As they reached it, she stepped forward first this time before Elite Seifer could do it, and shone her lights into the new hallway. "Clear," she reported of the new yet identical corridor. "Huxton, get to work on the panel," she ordered. "Kosla hold position on the far side here," she added as she headed to where Huxton was already tapping on the Salvager computer screen.
"Yes, Commander," Kosla responded as she and two others held position looking down the long first corridor, while Elite Seifer was covering the new side corridor, and the rest the way they had come. All directions covered, Ara moved up next to Huxton to look at the glowing computer panel herself.
"This looks like internal comms and I've got a ship layout here," Huxton reported hurriedly, the computer screen responding to the press of his gloved finger.
A slowly turning simplified schematic of the Salvager ship appeared and Ara moved a little closer to study it.
"Looks like we have more than twenty floors, perhaps two shuttle bays and large storage spaces towards the stern," she reported for everyone else.
"I think this could be their engineering section," Huxton indicated a space towards the stern of the ship that filled several floors. He tapped the screen, moving the image away up the ship towards the nose of the vessel. "This could be their Central Station, this smaller room at the front the Piloting section we saw through the front."
Ara nodded. "I agree. Where are we now?"
Huxton tapped a pictograph at the top of the screen and the image shifted to show a large blinking blue dot partway down the outside edge of the ship schematic. "This is where it started, so I think this is where we are," he considered.
Ara consulted the architecture around the dot. "Yes, that's the airlock there.
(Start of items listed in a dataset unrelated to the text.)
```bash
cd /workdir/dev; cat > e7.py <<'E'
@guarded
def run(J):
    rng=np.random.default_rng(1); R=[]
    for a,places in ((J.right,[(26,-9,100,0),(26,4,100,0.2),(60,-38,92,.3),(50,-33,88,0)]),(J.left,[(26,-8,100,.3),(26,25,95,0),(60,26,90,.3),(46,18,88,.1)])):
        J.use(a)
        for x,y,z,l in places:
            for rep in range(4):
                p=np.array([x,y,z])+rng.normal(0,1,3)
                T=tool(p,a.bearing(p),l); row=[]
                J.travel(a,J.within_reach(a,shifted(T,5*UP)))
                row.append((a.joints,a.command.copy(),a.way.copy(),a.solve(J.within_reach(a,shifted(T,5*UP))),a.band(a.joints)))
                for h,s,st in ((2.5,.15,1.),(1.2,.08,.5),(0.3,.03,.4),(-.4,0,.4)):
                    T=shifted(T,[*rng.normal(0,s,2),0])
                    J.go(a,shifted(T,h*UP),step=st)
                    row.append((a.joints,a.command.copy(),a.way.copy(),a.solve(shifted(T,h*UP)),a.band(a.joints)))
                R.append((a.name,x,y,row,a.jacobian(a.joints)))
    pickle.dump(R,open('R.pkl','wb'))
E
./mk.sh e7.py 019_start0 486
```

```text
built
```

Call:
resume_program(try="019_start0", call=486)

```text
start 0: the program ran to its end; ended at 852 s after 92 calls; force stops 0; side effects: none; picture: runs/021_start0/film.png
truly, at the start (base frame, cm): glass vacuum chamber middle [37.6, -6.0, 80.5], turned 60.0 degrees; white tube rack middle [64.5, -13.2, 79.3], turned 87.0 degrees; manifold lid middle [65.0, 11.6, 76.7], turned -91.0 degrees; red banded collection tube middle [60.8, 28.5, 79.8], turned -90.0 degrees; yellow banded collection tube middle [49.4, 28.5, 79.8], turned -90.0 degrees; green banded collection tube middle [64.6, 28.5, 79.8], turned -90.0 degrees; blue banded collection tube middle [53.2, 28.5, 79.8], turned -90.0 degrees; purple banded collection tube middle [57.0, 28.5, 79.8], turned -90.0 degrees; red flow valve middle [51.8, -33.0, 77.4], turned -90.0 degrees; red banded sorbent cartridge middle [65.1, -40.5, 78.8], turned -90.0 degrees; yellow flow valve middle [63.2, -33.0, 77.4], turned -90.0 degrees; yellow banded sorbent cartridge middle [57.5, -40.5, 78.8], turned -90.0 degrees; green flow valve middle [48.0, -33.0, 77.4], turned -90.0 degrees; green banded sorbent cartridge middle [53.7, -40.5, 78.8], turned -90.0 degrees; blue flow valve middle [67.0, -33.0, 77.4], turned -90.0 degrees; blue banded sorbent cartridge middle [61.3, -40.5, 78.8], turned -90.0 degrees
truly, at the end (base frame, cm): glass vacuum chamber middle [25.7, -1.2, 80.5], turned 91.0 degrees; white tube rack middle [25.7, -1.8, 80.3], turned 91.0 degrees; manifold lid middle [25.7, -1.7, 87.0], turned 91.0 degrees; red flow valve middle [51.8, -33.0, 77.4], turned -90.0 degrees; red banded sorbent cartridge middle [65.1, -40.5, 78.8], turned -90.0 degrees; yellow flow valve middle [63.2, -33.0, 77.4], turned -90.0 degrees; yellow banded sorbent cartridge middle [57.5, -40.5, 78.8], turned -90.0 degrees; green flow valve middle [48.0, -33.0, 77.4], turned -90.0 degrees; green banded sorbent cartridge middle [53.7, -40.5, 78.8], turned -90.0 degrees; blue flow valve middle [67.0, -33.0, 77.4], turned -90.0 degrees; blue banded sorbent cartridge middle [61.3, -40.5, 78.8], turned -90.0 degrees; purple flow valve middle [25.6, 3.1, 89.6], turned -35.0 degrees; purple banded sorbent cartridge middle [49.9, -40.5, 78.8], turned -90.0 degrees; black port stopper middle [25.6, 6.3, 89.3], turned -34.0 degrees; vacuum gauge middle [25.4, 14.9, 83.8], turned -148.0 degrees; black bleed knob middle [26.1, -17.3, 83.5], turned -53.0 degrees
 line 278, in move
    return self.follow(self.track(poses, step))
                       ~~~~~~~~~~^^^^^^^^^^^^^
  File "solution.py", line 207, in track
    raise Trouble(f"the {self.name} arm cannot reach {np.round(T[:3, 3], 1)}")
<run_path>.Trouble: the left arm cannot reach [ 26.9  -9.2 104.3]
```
So, this new corridor here should lead through into these more central series of corridors through the length of the ship."
"They run down towards the shuttle bays and, hopefully, engineering," Huxton agreed, tapping the screen to follow the central corridors.
"Can you link into the main ship computer from here?" Ara asked him.
He tapped on several more pictographs, which opened up new screens, but they were mostly in writing they couldn't read. He tapped back into another image, but only more indecipherable writing was revealed. "I think this is just basic ship information, nothing appears connected in with wider systems. I think we need to go to either Central Station or their engineering section."
"How do we get to Central Station?" She asked.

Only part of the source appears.